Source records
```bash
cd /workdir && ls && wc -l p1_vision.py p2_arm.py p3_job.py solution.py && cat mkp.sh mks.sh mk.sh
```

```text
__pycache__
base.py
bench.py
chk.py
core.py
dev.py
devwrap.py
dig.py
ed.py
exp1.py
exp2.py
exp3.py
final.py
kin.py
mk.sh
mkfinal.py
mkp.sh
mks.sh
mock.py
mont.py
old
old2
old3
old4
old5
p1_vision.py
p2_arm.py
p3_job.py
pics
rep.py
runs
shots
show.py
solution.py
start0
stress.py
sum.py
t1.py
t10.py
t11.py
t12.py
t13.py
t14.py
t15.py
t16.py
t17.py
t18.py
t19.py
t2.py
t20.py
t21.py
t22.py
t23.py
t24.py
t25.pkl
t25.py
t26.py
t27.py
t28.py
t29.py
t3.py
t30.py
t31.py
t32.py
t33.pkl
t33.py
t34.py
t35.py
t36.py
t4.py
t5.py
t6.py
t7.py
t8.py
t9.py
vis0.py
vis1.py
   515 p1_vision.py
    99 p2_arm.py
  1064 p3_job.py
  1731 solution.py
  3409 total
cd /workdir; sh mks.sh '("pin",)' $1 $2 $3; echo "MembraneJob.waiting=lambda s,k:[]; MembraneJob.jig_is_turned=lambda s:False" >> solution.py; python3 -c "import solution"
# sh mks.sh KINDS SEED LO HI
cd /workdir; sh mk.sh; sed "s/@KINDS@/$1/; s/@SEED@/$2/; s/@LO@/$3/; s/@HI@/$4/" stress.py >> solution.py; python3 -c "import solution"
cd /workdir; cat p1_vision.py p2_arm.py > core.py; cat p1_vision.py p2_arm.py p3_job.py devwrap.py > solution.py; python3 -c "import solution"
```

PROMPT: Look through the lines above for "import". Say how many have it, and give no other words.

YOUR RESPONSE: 3